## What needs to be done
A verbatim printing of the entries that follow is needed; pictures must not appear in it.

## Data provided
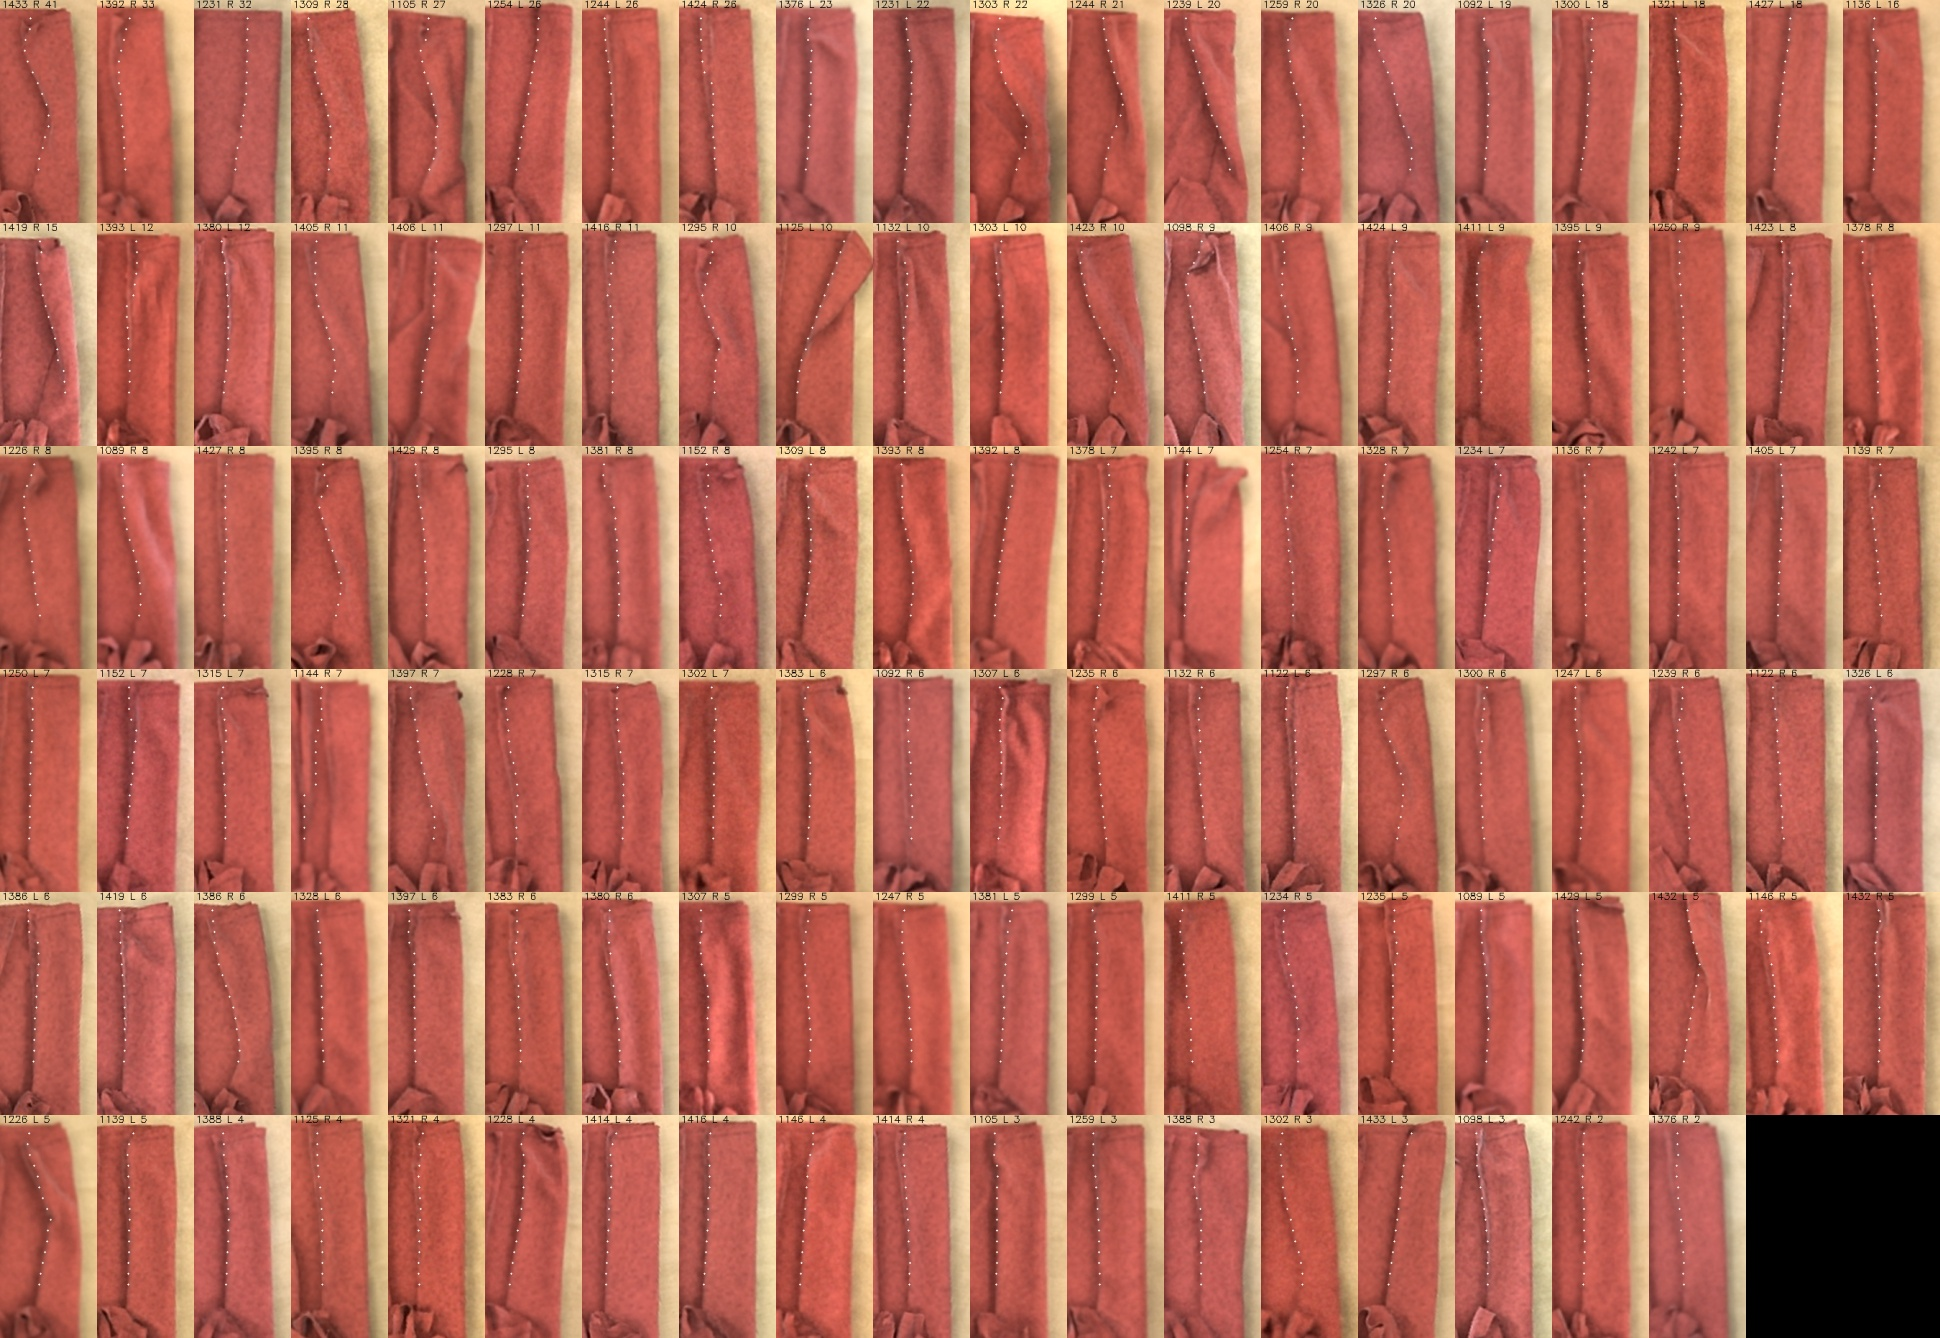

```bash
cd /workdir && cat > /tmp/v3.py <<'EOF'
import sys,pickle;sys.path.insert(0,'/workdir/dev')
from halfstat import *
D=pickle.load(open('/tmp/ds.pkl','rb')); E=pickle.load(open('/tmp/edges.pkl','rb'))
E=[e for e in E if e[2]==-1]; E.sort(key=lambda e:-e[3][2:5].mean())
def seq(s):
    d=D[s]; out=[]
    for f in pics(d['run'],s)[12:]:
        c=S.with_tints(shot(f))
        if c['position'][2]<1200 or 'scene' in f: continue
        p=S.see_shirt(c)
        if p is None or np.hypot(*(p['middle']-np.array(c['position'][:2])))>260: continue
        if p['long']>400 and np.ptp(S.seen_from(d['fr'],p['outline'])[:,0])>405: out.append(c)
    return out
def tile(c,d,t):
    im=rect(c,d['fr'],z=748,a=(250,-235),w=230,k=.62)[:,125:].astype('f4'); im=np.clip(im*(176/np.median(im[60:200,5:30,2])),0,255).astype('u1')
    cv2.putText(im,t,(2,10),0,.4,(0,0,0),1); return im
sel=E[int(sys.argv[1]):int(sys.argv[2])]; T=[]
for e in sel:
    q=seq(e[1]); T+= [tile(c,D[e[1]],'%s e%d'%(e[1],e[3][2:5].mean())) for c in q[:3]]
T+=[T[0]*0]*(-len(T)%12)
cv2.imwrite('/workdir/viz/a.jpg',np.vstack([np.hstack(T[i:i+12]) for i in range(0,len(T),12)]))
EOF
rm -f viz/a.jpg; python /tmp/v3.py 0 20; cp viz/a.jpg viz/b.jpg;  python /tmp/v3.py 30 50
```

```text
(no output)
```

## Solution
```bash
cd /workdir && cat > /tmp/v3.py <<'EOF'
import sys,pickle;sys.path.insert(0,'/workdir/dev')
from halfstat import *
D=pickle.load(open('/tmp/ds.pkl','rb')); E=pickle.load(open('/tmp/edges.pkl','rb'))
E=[e for e in E if e[2]==-1]; E.sort(key=lambda e:-e[3][2:5].mean())
def seq(s):
    d=D[s]; out=[]
    for f in pics(d['run'],s)[12:]:
        c=S.with_tints(shot(f))
        if c['position'][2]<1200 or 'scene' in f: continue
        p=S.see_shirt(c)
        if p is None or np.hypot(*(p['middle']-np.array(c['position'][:2])))>260: continue
        if p['long']>400 and np.ptp(S.seen_from(d['fr'],p['outline'])[:,0])>405: out.append(c)
    return out
def tile(c,d,t):
    im=rect(c,d['fr'],z=748,a=(250,-235),w=230,k=.62)[:,125:].astype('f4'); im=np.clip(im*(176/np.median(im[60:200,5:30,2])),0,255).astype('u1')
    cv2.putText(im,t,(2,10),0,.4,(0,0,0),1); return im
sel=E[int(sys.argv[1]):int(sys.argv[2])]; T=[]
for e in sel:
    q=seq(e[1]); T+= [tile(c,D[e[1]],'%s e%d'%(e[1],e[3][2:5].mean())) for c in q[:3]]
T+=[T[0]*0]*(-len(T)%12)
cv2.imwrite('/workdir/viz/a.jpg',np.vstack([np.hstack(T[i:i+12]) for i in range(0,len(T),12)]))
EOF
rm -f viz/a.jpg; python /tmp/v3.py 0 20; cp viz/a.jpg viz/b.jpg;  python /tmp/v3.py 30 50
```

```text
(no output)
```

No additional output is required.